José Antonio Zarzalejos-El Confidencial
La decisión de Delgado, con razón o sin ella, introduce en la agitada política española otro ingrediente del gusto de los partidos antimonárquicos y revisionistas del sistema de 1978
Por casualidad o por causalidad, en el escenario más convulso de la política española de las últimas décadas, la fiscal general del Estado, Dolores Delgado, ha encomendado (5 de junio pasado) al fiscal de Sala del Supremo —es decir, la de mayor categoría en el Ministerio Fiscal— Juan Ignacio Campos, especializado en delitos económicos, que realice nuevas investigaciones para “delimitar o descartar la relevancia penal” de hechos posteriores al 19 de junio de 2014 atribuibles a Juan Carlos I por las acusaciones vertidas por su “amiga entrañable” Corinna Larsen difundidas en una grabación de 2015 en la que participaban, además, Juan Villalonga y José Villarejo.
El juez titular del juzgado central nº 6 de la Audiencia Nacional, Diego de Egea, ya investigó los hechos denunciados por la amiga del Rey emérito (cobro de comisiones) abriendo una pieza separada (denominada Carol) en el procedimiento penal contra del comisario Villarejo (caso Tándem) y dictó en septiembre de 2018 un auto de sobreseimiento provisional por considerar que concurría falta de credibilidad en la denunciante, prescripción de los posibles delitos fiscales y ausencia de indicios de criminalidad.
¿Qué nuevos indicios concurren para que se produzca ahora este movimiento dentro de la Fiscalía, pasando de la de Anticorrupción a la del Supremo? Según algunas fuentes, este asunto siempre debió estar en manos de un fiscal del Supremo conforme a criterios internos del ministerio público sobre aforados; según otras, el hecho de que se hayan encomendado nuevas averiguaciones a un fiscal progresista y acreditado como Juan Ignacio Campos —cuya carrera ya ha culminado— alertaría de que “algo nuevo hay”, y, por fin, no faltan fiscales que consideran que este requiebro tiene marchamo político interesado.
Conviene la prudencia en emitir juicios sobre temas que, además de muy delicados, disponen de una cierta complejidad técnico-jurídica de naturaleza procesal no sencilla de divulgar para su general entendimiento. Lo que sí resulta obvio es que la decisión de Dolores Delgado introduce en el agitado cóctel de la política española un nuevo ingrediente especialmente gustoso para las fuerzas políticas que, a más de republicanas, son militantemente antimonárquicas. Y produce en la opinión pública un impacto justiciero inobjetable después de que el jefe del Estado, Felipe VI, haya privado a su padre de la asignación presupuestaria personal que recibía y renunciado —aunque sea simbólicamente— a una eventual herencia consistente en fondos expatriados ilegalmente.

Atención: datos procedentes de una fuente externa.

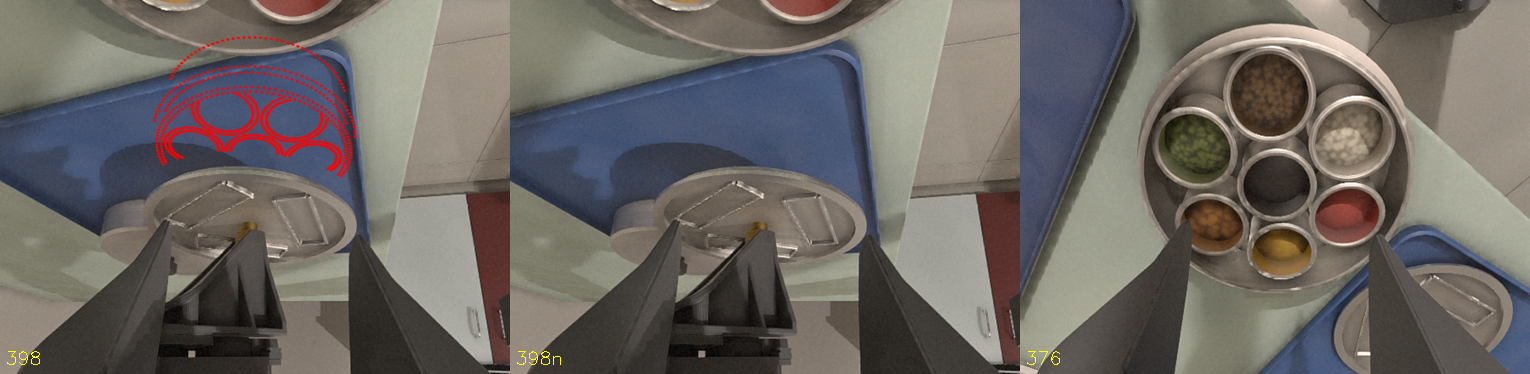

El primer y más contundente reproche al Rey abdicado ha procedido de su propio hijo, lo que debería valorarse, al menos en términos políticos, como un ejemplo de la capacidad regeneradora de la institución-vértice del Estado.
Se va a desatar —ya se ha desatado, pero lo va a hacer con más intensidad— una nueva polémica que, al hilo de esta decisión de la Fiscalía General del Estado, situará en una posición incómoda, difícil y expuesta a Felipe VI. Él, con la prudencia que le caracteriza, rompió amarras con su padre, que ha desaparecido de la vida pública española, no solo de la oficial (en la que previamente no quería ya figurar) sino también de la social. Antes debió exiliarse voluntariamente a otro país para advertir así de su contrición a los ciudadanos españoles.
Los empellones que sufre la Corona, los graves errores de juicio y comportamiento del Rey emérito con la hostilidad de unos, la indiferencia de otros y los abrazos del oso a la institución de no pocos, introducen la forma de Estado en ese proceso revisionista del ‘statu quo’ del modelo constitucional de 1978 que tanto apetecen algunos. Esperemos que concurra la mejor hipótesis: que esta decisión de la fiscal general del Estado responda a criterios profesionales y no sea tributaria de intereses ajenos a la Justicia. Sería inútil, por lo demás, apelar a la responsabilidad de la clase política, que ya ha demostrado no tenerla ni en dosis mínimas.